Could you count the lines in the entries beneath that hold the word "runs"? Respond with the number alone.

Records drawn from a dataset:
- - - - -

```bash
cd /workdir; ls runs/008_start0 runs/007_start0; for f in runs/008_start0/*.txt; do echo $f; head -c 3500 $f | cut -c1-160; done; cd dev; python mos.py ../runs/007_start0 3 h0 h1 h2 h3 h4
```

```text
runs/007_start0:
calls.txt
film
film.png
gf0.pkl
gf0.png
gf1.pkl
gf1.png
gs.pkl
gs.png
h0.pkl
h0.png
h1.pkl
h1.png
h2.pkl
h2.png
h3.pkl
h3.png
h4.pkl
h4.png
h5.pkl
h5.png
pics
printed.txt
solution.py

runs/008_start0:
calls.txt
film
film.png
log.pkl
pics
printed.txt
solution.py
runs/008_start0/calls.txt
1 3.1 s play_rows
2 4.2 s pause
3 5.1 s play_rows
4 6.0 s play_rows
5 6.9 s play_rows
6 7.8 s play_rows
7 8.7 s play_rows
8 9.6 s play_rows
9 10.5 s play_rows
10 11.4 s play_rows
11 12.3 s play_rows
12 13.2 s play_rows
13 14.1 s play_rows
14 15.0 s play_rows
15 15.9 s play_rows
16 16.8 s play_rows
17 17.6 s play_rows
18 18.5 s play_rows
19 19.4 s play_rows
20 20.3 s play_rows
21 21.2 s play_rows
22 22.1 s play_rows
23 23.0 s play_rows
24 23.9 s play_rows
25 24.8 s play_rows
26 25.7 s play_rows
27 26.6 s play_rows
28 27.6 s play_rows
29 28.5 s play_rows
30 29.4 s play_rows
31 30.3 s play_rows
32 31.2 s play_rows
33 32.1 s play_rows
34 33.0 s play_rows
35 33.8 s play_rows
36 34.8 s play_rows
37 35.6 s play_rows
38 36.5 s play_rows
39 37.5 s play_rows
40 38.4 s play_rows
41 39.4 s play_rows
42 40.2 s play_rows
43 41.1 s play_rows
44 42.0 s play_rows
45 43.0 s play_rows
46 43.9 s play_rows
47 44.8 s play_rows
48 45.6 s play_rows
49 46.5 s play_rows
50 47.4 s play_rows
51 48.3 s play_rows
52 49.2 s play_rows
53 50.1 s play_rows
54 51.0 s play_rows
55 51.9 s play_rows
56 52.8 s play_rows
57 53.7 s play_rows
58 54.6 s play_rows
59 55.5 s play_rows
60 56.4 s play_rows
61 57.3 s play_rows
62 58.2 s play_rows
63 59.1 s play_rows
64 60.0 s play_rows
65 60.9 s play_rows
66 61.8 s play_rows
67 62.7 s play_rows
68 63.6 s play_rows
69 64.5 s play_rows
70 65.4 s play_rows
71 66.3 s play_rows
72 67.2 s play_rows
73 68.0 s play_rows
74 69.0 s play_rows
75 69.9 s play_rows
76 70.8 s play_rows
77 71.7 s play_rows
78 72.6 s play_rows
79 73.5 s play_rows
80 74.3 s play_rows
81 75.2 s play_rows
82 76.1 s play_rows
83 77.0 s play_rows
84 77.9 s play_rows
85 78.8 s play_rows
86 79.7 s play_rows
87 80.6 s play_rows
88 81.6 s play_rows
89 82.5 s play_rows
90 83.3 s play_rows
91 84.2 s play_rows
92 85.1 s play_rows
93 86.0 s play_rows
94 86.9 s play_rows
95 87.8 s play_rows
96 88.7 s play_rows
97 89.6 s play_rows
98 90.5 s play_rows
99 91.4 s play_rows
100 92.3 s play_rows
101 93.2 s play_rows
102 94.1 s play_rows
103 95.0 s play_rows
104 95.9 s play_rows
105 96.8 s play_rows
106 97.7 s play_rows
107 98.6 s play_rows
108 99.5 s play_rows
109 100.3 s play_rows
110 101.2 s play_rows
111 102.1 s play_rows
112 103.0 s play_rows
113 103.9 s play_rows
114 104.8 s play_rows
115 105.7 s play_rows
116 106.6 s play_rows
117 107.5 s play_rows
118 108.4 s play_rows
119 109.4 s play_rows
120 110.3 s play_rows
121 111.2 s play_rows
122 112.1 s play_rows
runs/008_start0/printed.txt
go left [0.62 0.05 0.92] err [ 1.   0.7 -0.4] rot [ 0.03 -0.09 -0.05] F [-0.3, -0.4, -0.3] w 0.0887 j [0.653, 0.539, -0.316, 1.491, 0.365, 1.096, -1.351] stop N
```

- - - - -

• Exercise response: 5